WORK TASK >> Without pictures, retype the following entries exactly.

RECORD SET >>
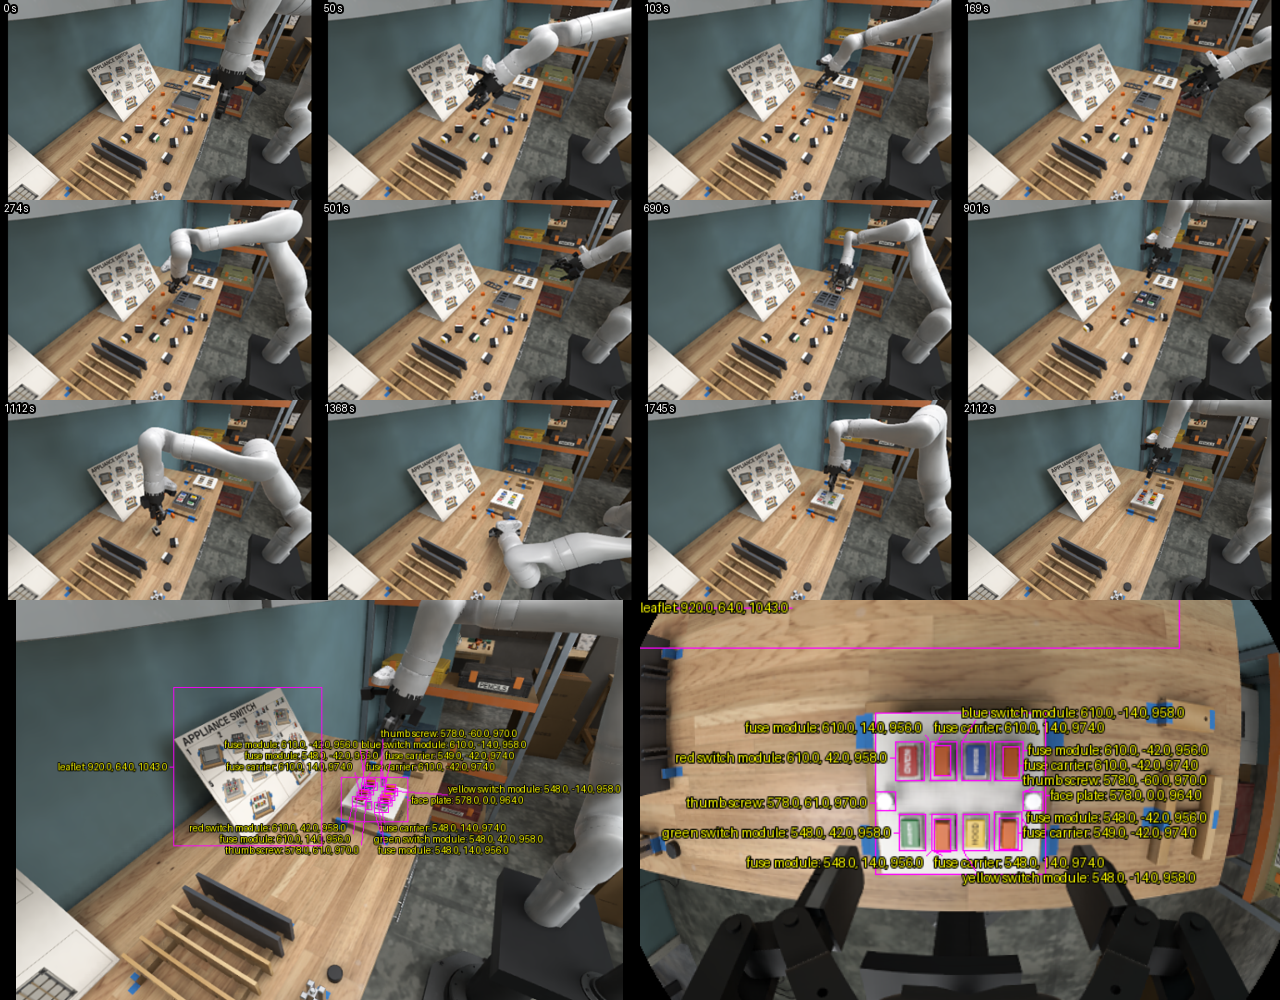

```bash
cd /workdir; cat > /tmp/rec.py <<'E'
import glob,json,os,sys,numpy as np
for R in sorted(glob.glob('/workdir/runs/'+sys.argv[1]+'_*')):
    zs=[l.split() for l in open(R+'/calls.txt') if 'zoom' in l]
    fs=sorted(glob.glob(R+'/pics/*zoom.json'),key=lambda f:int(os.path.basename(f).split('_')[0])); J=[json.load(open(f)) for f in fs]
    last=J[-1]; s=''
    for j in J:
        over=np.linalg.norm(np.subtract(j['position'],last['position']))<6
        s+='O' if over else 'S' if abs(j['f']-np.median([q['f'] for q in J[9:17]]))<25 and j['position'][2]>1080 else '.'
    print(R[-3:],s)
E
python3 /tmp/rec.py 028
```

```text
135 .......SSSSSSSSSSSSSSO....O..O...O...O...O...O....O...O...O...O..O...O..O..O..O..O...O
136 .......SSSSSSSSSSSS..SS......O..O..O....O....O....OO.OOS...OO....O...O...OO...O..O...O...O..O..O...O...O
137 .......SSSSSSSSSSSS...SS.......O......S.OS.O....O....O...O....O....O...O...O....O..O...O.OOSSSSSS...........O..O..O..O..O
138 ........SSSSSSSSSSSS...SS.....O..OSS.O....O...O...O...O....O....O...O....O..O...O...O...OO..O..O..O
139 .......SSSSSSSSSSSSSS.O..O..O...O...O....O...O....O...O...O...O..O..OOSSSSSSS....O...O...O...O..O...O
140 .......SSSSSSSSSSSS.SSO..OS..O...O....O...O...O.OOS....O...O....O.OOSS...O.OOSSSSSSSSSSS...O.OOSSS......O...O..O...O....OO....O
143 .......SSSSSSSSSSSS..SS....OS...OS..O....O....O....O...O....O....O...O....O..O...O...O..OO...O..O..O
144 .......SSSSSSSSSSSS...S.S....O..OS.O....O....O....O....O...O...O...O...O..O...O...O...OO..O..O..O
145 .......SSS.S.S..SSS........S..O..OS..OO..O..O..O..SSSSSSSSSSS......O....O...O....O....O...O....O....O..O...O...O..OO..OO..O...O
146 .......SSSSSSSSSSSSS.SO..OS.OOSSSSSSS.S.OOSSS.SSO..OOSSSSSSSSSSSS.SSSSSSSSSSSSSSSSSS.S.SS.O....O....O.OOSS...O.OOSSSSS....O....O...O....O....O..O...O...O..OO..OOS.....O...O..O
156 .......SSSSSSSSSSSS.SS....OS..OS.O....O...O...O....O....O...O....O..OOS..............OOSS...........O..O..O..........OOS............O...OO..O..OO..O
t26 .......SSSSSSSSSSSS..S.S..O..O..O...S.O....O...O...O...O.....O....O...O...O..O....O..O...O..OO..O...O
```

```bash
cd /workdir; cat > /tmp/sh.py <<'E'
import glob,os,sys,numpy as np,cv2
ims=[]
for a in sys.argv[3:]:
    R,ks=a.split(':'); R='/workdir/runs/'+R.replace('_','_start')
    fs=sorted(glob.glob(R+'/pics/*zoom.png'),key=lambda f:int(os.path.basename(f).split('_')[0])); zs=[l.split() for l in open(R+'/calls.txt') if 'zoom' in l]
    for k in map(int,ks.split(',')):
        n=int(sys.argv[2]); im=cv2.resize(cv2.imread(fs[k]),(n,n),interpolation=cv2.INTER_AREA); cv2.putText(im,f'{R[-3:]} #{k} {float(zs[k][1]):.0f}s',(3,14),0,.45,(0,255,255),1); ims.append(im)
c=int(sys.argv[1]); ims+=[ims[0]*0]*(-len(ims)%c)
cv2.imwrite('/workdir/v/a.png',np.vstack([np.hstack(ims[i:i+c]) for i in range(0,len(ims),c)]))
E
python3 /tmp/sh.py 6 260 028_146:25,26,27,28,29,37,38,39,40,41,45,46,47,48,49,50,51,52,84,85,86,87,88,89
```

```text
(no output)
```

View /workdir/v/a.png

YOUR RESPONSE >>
```bash
cd /workdir; cat > /tmp/rec.py <<'E'
import glob,json,os,sys,numpy as np
for R in sorted(glob.glob('/workdir/runs/'+sys.argv[1]+'_*')):
    zs=[l.split() for l in open(R+'/calls.txt') if 'zoom' in l]
    fs=sorted(glob.glob(R+'/pics/*zoom.json'),key=lambda f:int(os.path.basename(f).split('_')[0])); J=[json.load(open(f)) for f in fs]
    last=J[-1]; s=''
    for j in J:
        over=np.linalg.norm(np.subtract(j['position'],last['position']))<6
        s+='O' if over else 'S' if abs(j['f']-np.median([q['f'] for q in J[9:17]]))<25 and j['position'][2]>1080 else '.'
    print(R[-3:],s)
E
python3 /tmp/rec.py 028
```

```text
135 .......SSSSSSSSSSSSSSO....O..O...O...O...O...O....O...O...O...O..O...O..O..O..O..O...O
136 .......SSSSSSSSSSSS..SS......O..O..O....O....O....OO.OOS...OO....O...O...OO...O..O...O...O..O..O...O...O
137 .......SSSSSSSSSSSS...SS.......O......S.OS.O....O....O...O....O....O...O...O....O..O...O.OOSSSSSS...........O..O..O..O..O
138 ........SSSSSSSSSSSS...SS.....O..OSS.O....O...O...O...O....O....O...O....O..O...O...O...OO..O..O..O
139 .......SSSSSSSSSSSSSS.O..O..O...O...O....O...O....O...O...O...O..O..OOSSSSSSS....O...O...O...O..O...O
140 .......SSSSSSSSSSSS.SSO..OS..O...O....O...O...O.OOS....O...O....O.OOSS...O.OOSSSSSSSSSSS...O.OOSSS......O...O..O...O....OO....O
143 .......SSSSSSSSSSSS..SS....OS...OS..O....O....O....O...O....O....O...O....O..O...O...O..OO...O..O..O
144 .......SSSSSSSSSSSS...S.S....O..OS.O....O....O....O....O...O...O...O...O..O...O...O...OO..O..O..O
145 .......SSS.S.S..SSS........S..O..OS..OO..O..O..O..SSSSSSSSSSS......O....O...O....O....O...O....O....O..O...O...O..OO..OO..O...O
146 .......SSSSSSSSSSSSS.SO..OS.OOSSSSSSS.S.OOSSS.SSO..OOSSSSSSSSSSSS.SSSSSSSSSSSSSSSSSS.S.SS.O....O....O.OOSS...O.OOSSSSS....O....O...O....O....O..O...O...O..OO..OOS.....O...O..O
156 .......SSSSSSSSSSSS.SS....OS..OS.O....O...O...O....O....O...O....O..OOS..............OOSS...........O..O..O..........OOS............O...OO..O..OO..O
t26 .......SSSSSSSSSSSS..S.S..O..O..O...S.O....O...O...O...O.....O....O...O...O..O....O..O...O..OO..O...O
```

```bash
cd /workdir; cat > /tmp/sh.py <<'E'
import glob,os,sys,numpy as np,cv2
ims=[]
for a in sys.argv[3:]:
    R,ks=a.split(':'); R='/workdir/runs/'+R.replace('_','_start')
    fs=sorted(glob.glob(R+'/pics/*zoom.png'),key=lambda f:int(os.path.basename(f).split('_')[0])); zs=[l.split() for l in open(R+'/calls.txt') if 'zoom' in l]
    for k in map(int,ks.split(',')):
        n=int(sys.argv[2]); im=cv2.resize(cv2.imread(fs[k]),(n,n),interpolation=cv2.INTER_AREA); cv2.putText(im,f'{R[-3:]} #{k} {float(zs[k][1]):.0f}s',(3,14),0,.45,(0,255,255),1); ims.append(im)
c=int(sys.argv[1]); ims+=[ims[0]*0]*(-len(ims)%c)
cv2.imwrite('/workdir/v/a.png',np.vstack([np.hstack(ims[i:i+c]) for i in range(0,len(ims),c)]))
E
python3 /tmp/sh.py 6 260 028_146:25,26,27,28,29,37,38,39,40,41,45,46,47,48,49,50,51,52,84,85,86,87,88,89
```

```text
(no output)
```

View /workdir/v/a.png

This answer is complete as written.